Genre fiction is meant first and foremost to entertain. It stands before an audience promising a good time. If the multi-level accomplishment of actual entertainment cannot be reached, momentary diversion suffices. If even that fails, distraction waits in the wings like stooges of old, ready to wake up a nodding audience and shake up a somnolent cast with frantic chaos.
“When in doubt, have a gun go off,” Raymond Chandler advised, contrasting Anton Chekov’s advice that, “If you show a gun in act one, it must go off by the end of act two, or your third act is ruined.” Please note that Chandler, who ad-libbed tough-guy prose poetry, famously failed to keep track of his own plots, not even knowing how many corpses there were or who killed whom or why. He’s famous for tone.
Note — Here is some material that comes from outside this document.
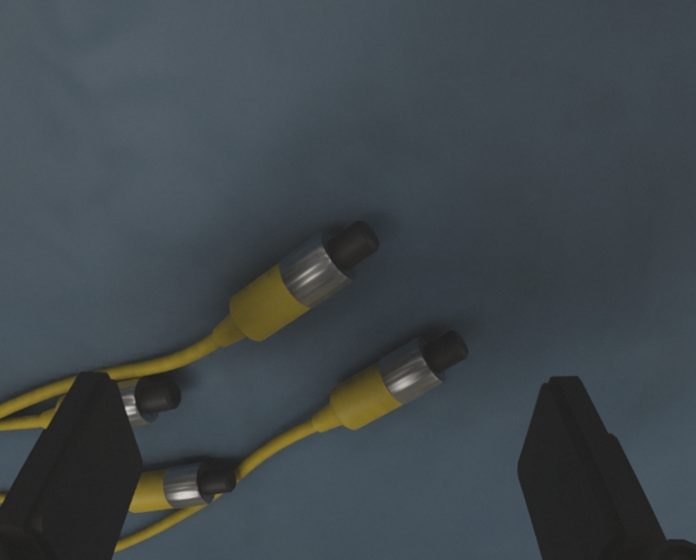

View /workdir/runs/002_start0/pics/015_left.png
For a genius like Chandler, tone was enough.
H. P. Lovecraft is another tone writer, while Arthur Conan Doyle was both a tone and atmosphere writer. Note that such pens work mostly in narration rather than dramatizing much. Sherlock Holmes stories, some of the most perpetually popular ever written, are almost all tell, with little show.
Hemingway wrote in passive voice, past tense narrative almost exclusively and dramatized almost nothing. Trained as a reporter, he simply reported things. He is the most influential writer of his generation and continues to be.
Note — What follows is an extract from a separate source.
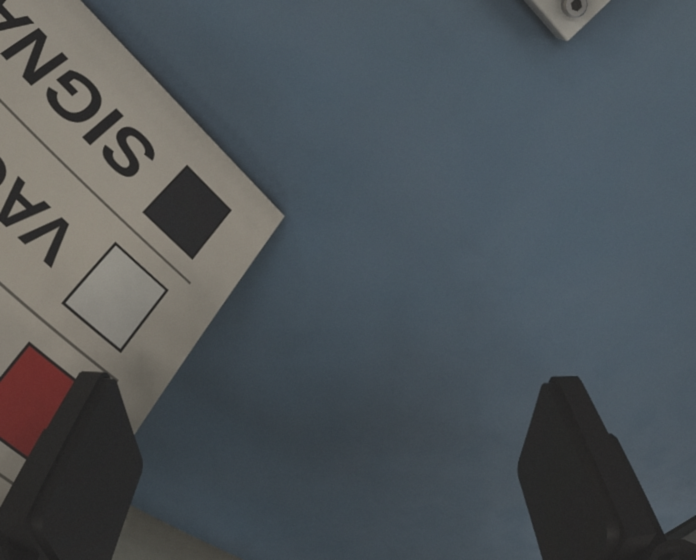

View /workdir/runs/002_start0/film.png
We now begin to see that “Show, don’t tell,” is senseless advice if a writer is paying attention to what function is needed for a given passage. One suspects this advice arose from an attempt to keep neophyte writers on the mark. If a would-be writer does not know what scenes to narrate and which to dramatize, they tend to fall into a flat drone that tramples all interest. They are not storytellers, they are not writers, they are blind to opportunities for acting out genuine clash and conflict. Their sense of drama is muted, if there at all, so their work lacks interest.
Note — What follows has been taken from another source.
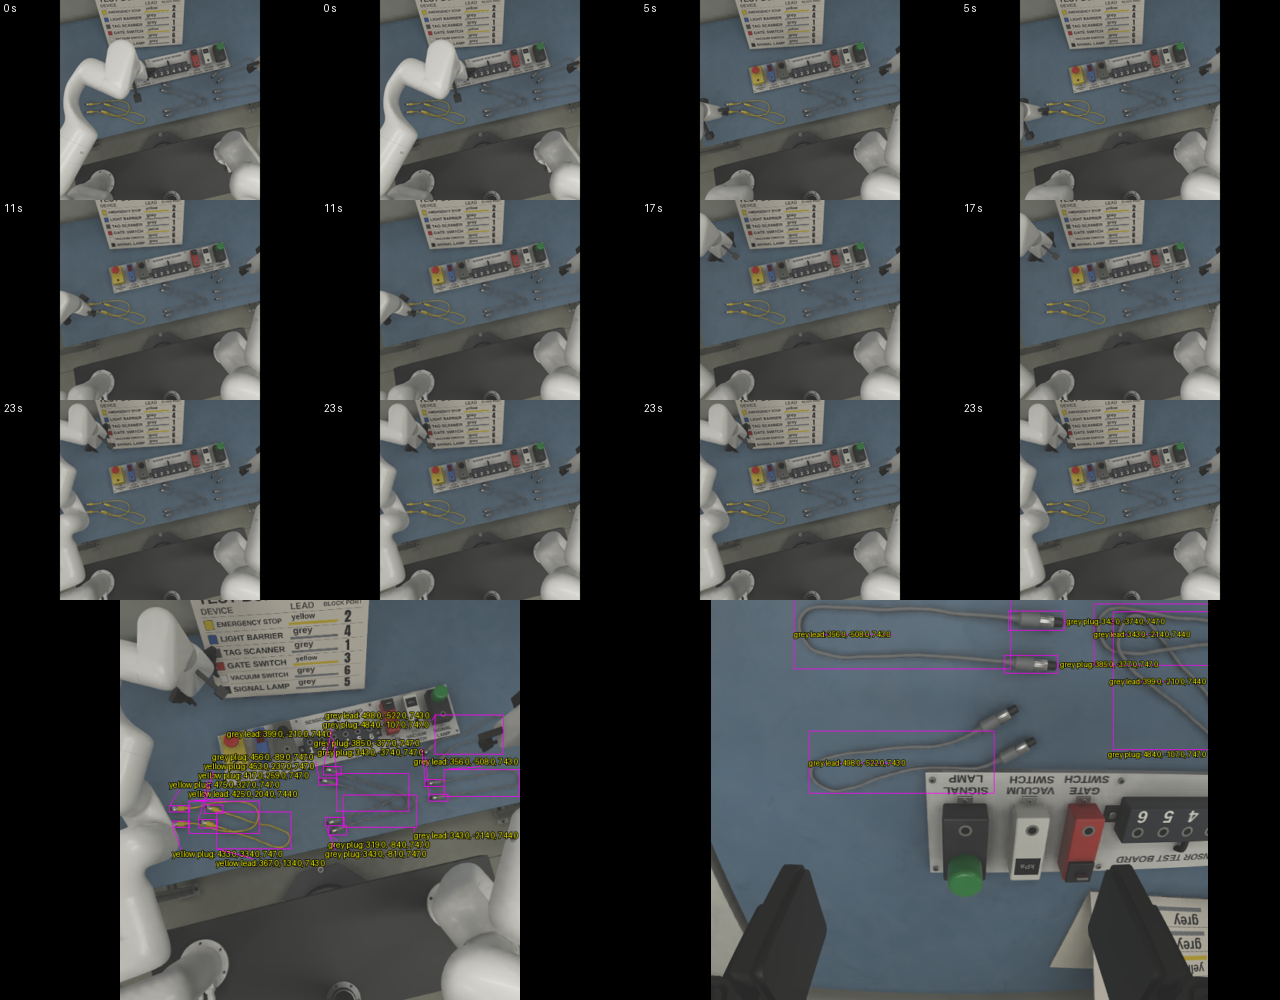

Variety is the spike of vampires. Surely Bram Stoker understood drama, having worked as a theater producer most of his life. He knew killing Lucy in the novel Dracula was a scene fraught with intense conflict, deep meaning, and hair-raising horror. Show, don’t tell such a scene by all means, and oh how he did.
In A Christmas Carol by Charles Dickens, we do not see Scrooge on stage earning his millions. We do see acted out Bob Cratchit freezing on his stool as he works away on Scrooge’s ledger. Dickens has a master’s eye for emphasizing drama, conflict, and context. He knew how to choose show or tell to fit the purpose of each scene.
Dickens never saw a movie. He did see, produce, act in, and greatly enjoy theater, however. He even wrote plays. His awareness of how to use a limited stage to enhance drama is on full display in Oliver Twist when Sikes murders Nancy. It is also turned to an incredible level of sophisticated flourish when the vile lawyer Tulkinghorn is murdered in Bleak House. The scenes are, once read, unforgettable.
To make a scene resonate, know what to show, and what to tell. While separate considerations, they usually occur simultaneously in fiction. Go read a passage from almost any of the Harry Potter books by J. K. Rowling. Pay attention to her sentences. She has an interesting way of showing action in each sentence while also adding in thoughts and feelings, which is telling. She interweaves these things to give depth and add interest.
Her adult works such as The Cuckoo’s Calling are recommended for fine writing and bravura plotting and presentation.
Next time you hear the echo of “Show, don’t tell,” remember that it’s incomplete advice at best, little more than a post-it note to remind you to think through what you’re putting down in words. Pay attention to vocal tone, atmosphere, description, and dialogue, yes, but always for a solid foundation decide whether what you’re writing in that scene needs more acting out, or more explanation for context. It will almost always be a mix but you’ll know which to emphasize.